どんな症状がある時に胃の薬を薬局・薬店で購入しようとするでしょうか?

一口に胃の薬といっても、薬局・薬店の店頭ではいろいろな種類の薬が並んでいます。健胃薬は、胃に刺激を与えて、胃の動きを活発にし、食欲不振、もたれ、胸やけなどの症状を緩和します。制酸薬は、余分な胃の酸を中和し、胸やけや胃の痛みなどの症状を緩和します。また、鎮痛・鎮痙薬は胃腸の異常な運動を抑えて痛みなどを緩和し、消化薬は食物の消化を助けます。

「なんとなく食欲が無い」、「もたれる」、「酸っぱいものがあがってくる」、「胃が痛い」等の症状はどのような胃の薬を選んだら良いでしょうか?「コマーシャルでよく見るし、症状もコマーシャルで説明している症状と似ている。」などといって、胃の薬を購入していませんか?

前述したとおり、同じ胃の痛みでも制酸薬と鎮痛・鎮痙薬とでは、痛みを止めるメカニズムはまったく違います。胃の痙攣で痛いのに制酸薬を服用しても期待する効果が得られません。

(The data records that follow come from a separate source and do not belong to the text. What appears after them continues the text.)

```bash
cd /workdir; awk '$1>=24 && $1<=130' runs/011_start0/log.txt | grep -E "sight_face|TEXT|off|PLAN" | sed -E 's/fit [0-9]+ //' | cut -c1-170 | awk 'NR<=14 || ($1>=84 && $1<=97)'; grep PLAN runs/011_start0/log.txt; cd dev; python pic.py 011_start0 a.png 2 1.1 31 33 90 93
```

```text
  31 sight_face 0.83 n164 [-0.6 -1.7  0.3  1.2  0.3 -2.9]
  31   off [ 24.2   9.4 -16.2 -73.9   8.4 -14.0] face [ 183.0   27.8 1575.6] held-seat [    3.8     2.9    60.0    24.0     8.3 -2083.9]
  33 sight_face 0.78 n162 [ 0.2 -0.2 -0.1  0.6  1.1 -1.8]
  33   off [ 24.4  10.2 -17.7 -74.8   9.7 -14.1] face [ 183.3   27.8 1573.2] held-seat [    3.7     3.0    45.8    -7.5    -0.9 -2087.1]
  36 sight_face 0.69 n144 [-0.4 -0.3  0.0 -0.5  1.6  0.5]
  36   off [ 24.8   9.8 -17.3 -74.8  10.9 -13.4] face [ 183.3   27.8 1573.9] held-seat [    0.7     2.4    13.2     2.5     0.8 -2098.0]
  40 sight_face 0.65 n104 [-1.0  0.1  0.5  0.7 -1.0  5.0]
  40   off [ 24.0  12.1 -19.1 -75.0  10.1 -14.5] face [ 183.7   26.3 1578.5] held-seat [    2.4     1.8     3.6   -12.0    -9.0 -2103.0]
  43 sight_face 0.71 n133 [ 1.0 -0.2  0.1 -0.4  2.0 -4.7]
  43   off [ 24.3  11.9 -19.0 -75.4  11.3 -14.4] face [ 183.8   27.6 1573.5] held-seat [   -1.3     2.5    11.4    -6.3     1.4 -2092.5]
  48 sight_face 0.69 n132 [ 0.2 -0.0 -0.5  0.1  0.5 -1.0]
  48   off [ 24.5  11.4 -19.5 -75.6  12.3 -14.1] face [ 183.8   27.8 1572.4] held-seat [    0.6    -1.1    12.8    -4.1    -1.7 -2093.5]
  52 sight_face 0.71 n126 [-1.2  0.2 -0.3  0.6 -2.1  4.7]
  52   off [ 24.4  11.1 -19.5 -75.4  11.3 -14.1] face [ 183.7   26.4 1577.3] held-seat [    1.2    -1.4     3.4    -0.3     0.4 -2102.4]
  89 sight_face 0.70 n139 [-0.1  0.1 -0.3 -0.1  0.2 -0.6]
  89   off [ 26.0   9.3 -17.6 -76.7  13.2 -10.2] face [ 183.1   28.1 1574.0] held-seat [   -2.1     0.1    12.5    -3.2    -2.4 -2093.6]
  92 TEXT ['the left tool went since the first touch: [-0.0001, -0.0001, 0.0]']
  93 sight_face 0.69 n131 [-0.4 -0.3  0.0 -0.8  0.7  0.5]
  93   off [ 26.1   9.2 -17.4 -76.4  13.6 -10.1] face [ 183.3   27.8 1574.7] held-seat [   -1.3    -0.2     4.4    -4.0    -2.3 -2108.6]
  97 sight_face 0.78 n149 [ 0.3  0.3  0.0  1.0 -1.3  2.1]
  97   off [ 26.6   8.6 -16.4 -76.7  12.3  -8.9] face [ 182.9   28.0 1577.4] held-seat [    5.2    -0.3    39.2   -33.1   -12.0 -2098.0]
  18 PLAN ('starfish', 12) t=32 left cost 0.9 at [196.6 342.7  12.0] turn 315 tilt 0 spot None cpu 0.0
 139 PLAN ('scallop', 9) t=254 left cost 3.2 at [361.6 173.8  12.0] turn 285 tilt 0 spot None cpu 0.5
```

また、購入した胃の薬が苦くてオブラートで包んで服用していませんか?

健胃薬はその特徴のある苦味と香りで胃に刺激を与え、胃の働きを活発にしているのに、オブラートで包んでしまったら効果が半減してしまいます。

薬剤師は来局した患者さんの訴えから、症状にあった胃の薬を選び、最も効果が期待できる服用の仕方を説明します。勝手な自己判断をしないで薬剤師にご相談ください。また、普段から服用している薬や健康食品・サプリメントがある場合も、かならず一緒にお話ください。その結果として、医師への受診をお勧めする場合もありますが、きっと、あなたの症状とあなた自身にあった胃の薬をお選びします。